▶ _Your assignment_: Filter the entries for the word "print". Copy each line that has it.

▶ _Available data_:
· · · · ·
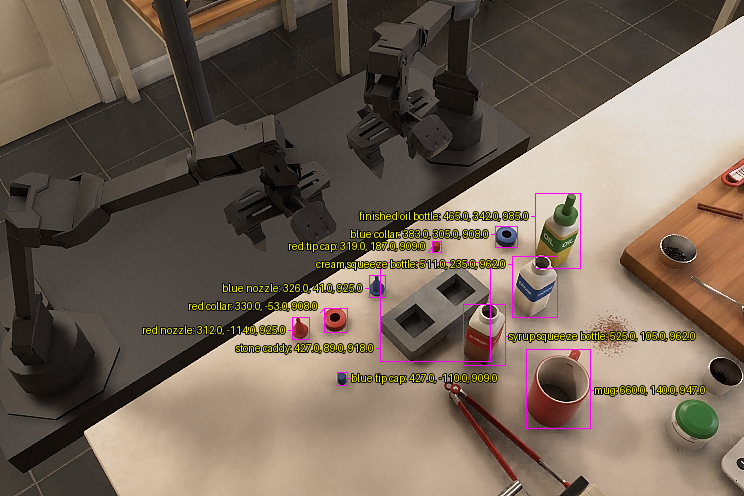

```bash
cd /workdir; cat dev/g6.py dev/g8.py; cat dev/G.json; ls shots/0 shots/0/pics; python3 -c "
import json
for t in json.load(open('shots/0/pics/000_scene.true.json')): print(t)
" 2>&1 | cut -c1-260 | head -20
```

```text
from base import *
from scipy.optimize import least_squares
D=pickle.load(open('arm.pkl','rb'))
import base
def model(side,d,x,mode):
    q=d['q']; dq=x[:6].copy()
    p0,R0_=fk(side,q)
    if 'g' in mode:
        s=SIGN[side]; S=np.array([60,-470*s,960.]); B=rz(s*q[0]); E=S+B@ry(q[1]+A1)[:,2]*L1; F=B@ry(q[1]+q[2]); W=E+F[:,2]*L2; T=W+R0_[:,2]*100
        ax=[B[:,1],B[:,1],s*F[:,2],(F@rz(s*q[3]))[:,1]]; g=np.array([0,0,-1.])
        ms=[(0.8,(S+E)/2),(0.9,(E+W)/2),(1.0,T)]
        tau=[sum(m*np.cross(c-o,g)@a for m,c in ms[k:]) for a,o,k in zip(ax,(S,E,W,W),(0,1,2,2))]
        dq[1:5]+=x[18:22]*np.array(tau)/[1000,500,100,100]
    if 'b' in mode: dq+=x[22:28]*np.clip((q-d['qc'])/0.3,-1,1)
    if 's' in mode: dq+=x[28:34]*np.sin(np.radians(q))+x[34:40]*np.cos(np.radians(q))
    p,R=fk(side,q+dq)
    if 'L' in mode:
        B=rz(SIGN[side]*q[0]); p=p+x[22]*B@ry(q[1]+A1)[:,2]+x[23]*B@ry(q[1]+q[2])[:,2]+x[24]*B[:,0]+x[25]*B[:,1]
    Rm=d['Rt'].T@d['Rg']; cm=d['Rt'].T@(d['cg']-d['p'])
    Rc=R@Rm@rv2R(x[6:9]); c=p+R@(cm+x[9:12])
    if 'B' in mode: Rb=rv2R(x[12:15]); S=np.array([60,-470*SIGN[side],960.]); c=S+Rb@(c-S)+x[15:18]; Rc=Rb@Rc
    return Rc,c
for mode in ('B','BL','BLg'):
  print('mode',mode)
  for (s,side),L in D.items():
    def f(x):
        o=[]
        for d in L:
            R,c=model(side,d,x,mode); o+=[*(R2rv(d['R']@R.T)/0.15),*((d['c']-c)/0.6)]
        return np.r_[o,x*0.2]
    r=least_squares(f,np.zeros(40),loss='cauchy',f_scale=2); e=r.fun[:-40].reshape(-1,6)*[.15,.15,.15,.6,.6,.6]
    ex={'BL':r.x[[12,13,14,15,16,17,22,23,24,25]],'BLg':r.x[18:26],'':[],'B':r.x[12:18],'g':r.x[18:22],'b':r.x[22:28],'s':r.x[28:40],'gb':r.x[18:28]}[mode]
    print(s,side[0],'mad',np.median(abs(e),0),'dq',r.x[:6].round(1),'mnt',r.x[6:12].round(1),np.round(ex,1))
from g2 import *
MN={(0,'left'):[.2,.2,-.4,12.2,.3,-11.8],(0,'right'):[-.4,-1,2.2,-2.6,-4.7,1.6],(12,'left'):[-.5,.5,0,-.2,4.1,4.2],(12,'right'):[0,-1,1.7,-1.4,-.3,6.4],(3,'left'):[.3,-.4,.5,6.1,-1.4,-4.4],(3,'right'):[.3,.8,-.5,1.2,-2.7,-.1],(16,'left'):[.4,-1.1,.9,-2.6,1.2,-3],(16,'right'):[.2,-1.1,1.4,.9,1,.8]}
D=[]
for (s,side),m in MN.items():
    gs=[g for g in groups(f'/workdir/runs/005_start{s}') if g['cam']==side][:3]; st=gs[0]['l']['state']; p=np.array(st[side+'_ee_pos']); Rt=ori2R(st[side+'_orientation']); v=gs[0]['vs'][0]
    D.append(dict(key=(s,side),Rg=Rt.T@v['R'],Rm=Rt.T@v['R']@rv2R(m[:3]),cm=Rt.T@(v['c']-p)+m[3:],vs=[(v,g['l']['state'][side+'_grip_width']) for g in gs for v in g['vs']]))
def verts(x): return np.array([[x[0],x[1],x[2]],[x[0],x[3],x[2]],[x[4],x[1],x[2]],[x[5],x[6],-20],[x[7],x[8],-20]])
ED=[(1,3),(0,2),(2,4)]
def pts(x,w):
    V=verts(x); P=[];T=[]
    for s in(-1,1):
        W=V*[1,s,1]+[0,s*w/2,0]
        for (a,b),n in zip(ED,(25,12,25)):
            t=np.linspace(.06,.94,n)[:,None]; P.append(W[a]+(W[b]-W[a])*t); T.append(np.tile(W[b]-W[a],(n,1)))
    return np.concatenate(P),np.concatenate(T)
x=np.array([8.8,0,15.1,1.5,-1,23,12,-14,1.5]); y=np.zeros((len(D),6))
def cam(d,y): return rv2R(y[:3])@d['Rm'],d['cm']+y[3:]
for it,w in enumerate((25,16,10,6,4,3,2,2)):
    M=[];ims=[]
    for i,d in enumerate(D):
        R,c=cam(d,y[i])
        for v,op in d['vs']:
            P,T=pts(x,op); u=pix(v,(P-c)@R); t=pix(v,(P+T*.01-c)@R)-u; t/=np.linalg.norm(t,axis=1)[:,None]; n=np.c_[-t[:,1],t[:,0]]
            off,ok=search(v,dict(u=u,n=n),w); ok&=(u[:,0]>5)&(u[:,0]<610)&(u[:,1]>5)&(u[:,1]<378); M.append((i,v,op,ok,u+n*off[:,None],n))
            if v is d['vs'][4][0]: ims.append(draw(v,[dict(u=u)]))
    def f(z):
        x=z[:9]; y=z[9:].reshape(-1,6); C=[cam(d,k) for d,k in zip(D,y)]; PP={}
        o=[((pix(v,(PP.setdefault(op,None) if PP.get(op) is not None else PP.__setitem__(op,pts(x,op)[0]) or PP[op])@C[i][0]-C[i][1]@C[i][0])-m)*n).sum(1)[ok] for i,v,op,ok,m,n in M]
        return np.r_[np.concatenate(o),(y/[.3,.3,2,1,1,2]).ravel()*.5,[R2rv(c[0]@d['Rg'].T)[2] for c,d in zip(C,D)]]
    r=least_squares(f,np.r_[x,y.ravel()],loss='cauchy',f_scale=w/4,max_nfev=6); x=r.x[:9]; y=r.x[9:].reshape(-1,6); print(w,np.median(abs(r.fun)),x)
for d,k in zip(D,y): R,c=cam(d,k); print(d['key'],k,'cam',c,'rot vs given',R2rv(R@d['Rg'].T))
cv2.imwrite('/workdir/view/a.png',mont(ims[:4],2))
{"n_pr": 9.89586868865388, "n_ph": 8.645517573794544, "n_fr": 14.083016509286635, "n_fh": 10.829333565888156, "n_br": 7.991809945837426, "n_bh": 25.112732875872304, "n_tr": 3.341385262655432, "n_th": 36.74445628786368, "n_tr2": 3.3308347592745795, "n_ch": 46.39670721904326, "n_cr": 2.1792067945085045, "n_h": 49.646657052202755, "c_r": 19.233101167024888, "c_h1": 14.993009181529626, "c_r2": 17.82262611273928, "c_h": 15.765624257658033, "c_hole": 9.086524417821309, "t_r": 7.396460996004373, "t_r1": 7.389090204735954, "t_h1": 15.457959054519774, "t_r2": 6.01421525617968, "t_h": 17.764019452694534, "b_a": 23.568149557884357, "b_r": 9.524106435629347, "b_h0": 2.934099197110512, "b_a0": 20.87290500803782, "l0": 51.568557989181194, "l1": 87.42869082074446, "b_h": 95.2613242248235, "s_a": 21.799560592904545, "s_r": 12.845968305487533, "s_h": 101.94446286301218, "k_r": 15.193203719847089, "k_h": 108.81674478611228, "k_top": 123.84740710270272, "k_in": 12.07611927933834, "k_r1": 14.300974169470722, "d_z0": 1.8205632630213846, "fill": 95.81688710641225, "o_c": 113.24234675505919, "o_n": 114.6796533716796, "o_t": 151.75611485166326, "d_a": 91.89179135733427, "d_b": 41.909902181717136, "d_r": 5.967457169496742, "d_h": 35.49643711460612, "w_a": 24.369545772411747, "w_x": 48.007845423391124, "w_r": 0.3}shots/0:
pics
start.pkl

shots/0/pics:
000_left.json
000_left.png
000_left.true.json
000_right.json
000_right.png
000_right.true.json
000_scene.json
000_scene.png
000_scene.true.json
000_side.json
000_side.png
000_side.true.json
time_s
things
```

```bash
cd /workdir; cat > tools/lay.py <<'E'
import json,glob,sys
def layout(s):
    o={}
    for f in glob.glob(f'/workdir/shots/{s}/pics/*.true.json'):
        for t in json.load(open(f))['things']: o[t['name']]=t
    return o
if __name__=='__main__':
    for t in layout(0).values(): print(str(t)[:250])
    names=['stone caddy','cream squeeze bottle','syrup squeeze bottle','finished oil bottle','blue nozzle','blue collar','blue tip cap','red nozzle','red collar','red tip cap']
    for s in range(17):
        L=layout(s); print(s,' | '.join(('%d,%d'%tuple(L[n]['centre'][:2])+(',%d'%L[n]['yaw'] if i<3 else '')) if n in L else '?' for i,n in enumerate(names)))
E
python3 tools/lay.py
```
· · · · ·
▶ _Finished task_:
for t in json.load(open('shots/0/pics/000_scene.true.json')): print(t)
  print('mode',mode)
    print(s,side[0],'mad',np.median(abs(e),0),'dq',r.x[:6].round(1),'mnt',r.x[6:12].round(1),np.round(ex,1))
    r=least_squares(f,np.r_[x,y.ravel()],loss='cauchy',f_scale=w/4,max_nfev=6); x=r.x[:9]; y=r.x[9:].reshape(-1,6); print(w,np.median(abs(r.fun)),x)
for d,k in zip(D,y): R,c=cam(d,k); print(d['key'],k,'cam',c,'rot vs given',R2rv(R@d['Rg'].T))
    for t in layout(0).values(): print(str(t)[:250])
        L=layout(s); print(s,' | '.join(('%d,%d'%tuple(L[n]['centre'][:2])+(',%d'%L[n]['yaw'] if i<3 else '')) if n in L else '?' for i,n in enumerate(names)))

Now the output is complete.